Tra prima e seconda stagione
Nella recensione alla prima stagione, si è sottolineato come la stella binaria della serie fosse solo ed esclusivamente la coppia Sandy Kominsky-Norman Newlander (Michael Douglas e Alan Arkin), in virtù soprattutto del fulcro-tema portante della morte di Eileen Newlander e, coerentemente, della malattia, e quindi dell’aging, dell’invecchiamento. E le figure secondarie rimanessero in periferia della narrazione:
Se lo scioglimento di questi due nodi, della morte e della malattia, è il nucleo centrale, non si può dire esista un esterno, una perifericità nella serie. Sebbene la figlia di Norman, Phoebe, sia Lisa Edelstein, la Caddy di Dr. House, il suo ruolo è minimo, assolutamente ancillare, occasionalmente utile per qualche escursione del duetto comico-tragico. E così le altre due figure femminili, veri e propri satelliti artificiali: Lisa (Nancy Travis) e Mindy Kominsky (Sarah Baker) hanno funzioni correttive nei confronti dei protagonisti, al massimo sono anche qui piccoli congegni narrativi, che con poche parole, una rivelazione, un gesto, piegano la monotonia (la ripetitività e la quotidianità) della trama.
Cosa cambia: il filo decentrato
In realtà, molte cose cambiano, solo in parte imprevedibilmente. In questa seconda stagione il “superamento” (una presa di consapevolezza) del trauma ha creato uno vuoto narrativo importante, per cui, soprattutto all’inizio, si ha l’impressione di un filo decentrato, di una pacatezza nuova, di un racconto normale, più aderente alla piattezza della vita “reale”. Soprattutto, se è vero che l’invecchiamento e la malattia rimangono al centro (concentrando sul tema i migliori momenti comici), a contendere il podio c’è il tema delle relazioni, sentimentali o parentali: per questo motivo, le figure “subalterne” Phoebe e Mindy, figlie rispettivamente di Norman e Sandy, conquistano la ribalta.
Phoebe
[Spoiler] Phoebe è impegnata nella riconciliazione col padre Norman e con la madre Eileen, che si presentifica a entrambi e con fare quasi magico ne influenza (sempre come proiezione psicologica) le azioni, per quanto possibile.
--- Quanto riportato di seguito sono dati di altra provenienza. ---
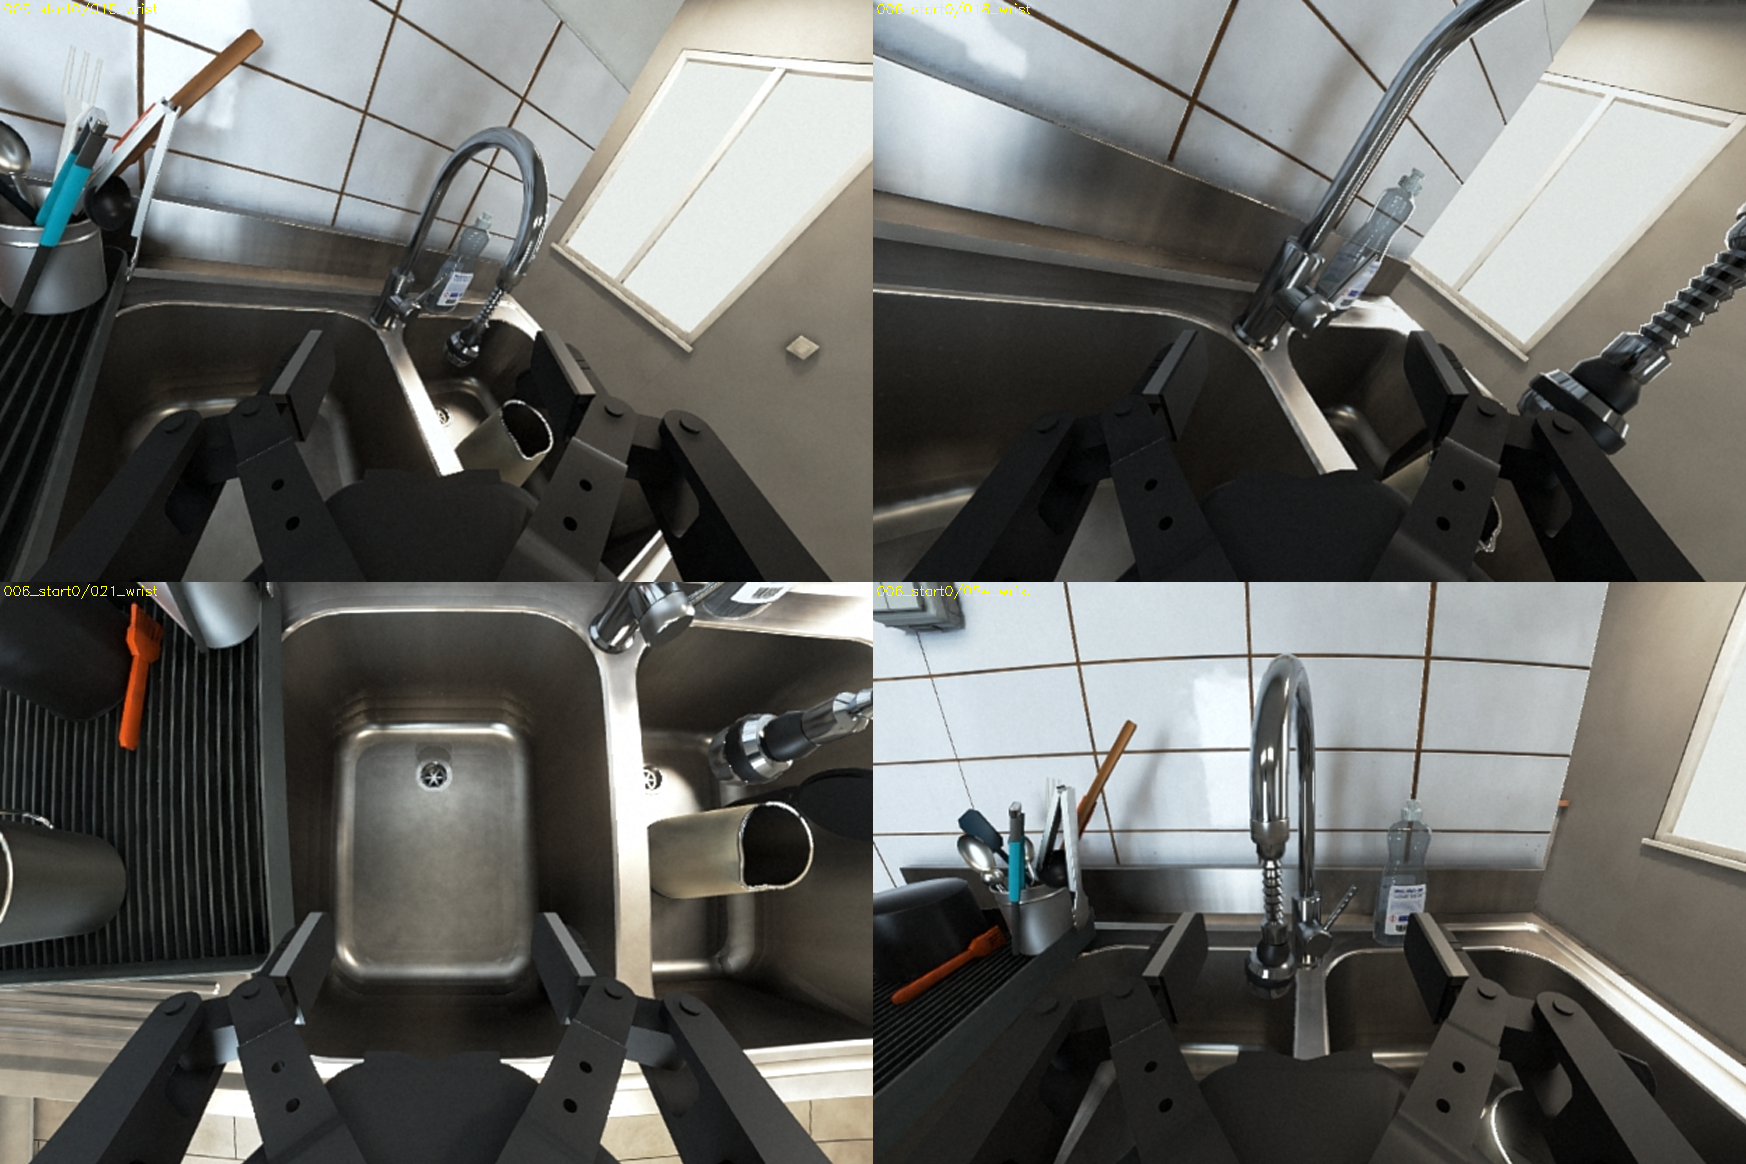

Norman si rende disponibile alla riconciliazione, però, soprattutto per l’intervento di Madelyn (Jane Seymour), vecchia-nuova fiamma.
Mindy
[Spoiler] Mindy ha un compagno, Martin (un Paul Reiser impegnato anche in Stranger Things) della stessa età del padre. Il cortocircuito è totale, poiché mette in campo anche una certa vulgata ipocrisia nei rapporti: nella società americana un uomo anziano che si relaziona con una donna giovane è accettato, il contrario è pregiudiziosamente contestato o comunque ritenuto anormale. Cortocircuito totale, certo, ma utile alla rimessa in carreggiata. Il personaggio di Lisa, a conclusione, è quello ancora meno approfondito.
Vitalità e mortalità, sul tema principale
L’allestimento di Lorre è però, dopotutto, un allestimento spietato: è vero che c’è una ricostruzione, soprattutto relazionale, e un rimescolamento gerarchico, ma è a un passo dalla fine, cioè a un passo dalla de-significazione, perciò i conti sono sempre in tasca della coppia di amici, Sandy e Norman. Il miglioramento delle linee caratteriali di alcuni personaggi indica soprattutto che per i due protagonisti aleggia uno spettro, ed è uno spettro imparentato con la solitudine, per questo vengono progressivamente o abbandonati i luoghi o popolati, perché l’assenza è ingestibile al pari di una presenza che espone senza riguardi la propria vitalità. Vitalità, anche “urgenza” o “spontaneità”, pure – diciamolo – “ingenuità” (bonariamente intesa) che è l’elemento portante di un certo tipo di filosofia della recitazione, altro clou destinato a piegarsi su sé stesso e render critici diversi episodi. Vitalità che, nel caso di Norman, coincide con il tentativo della ricerca di un “senso”, anche uno qualunque, [Spoiler] persino in scientology.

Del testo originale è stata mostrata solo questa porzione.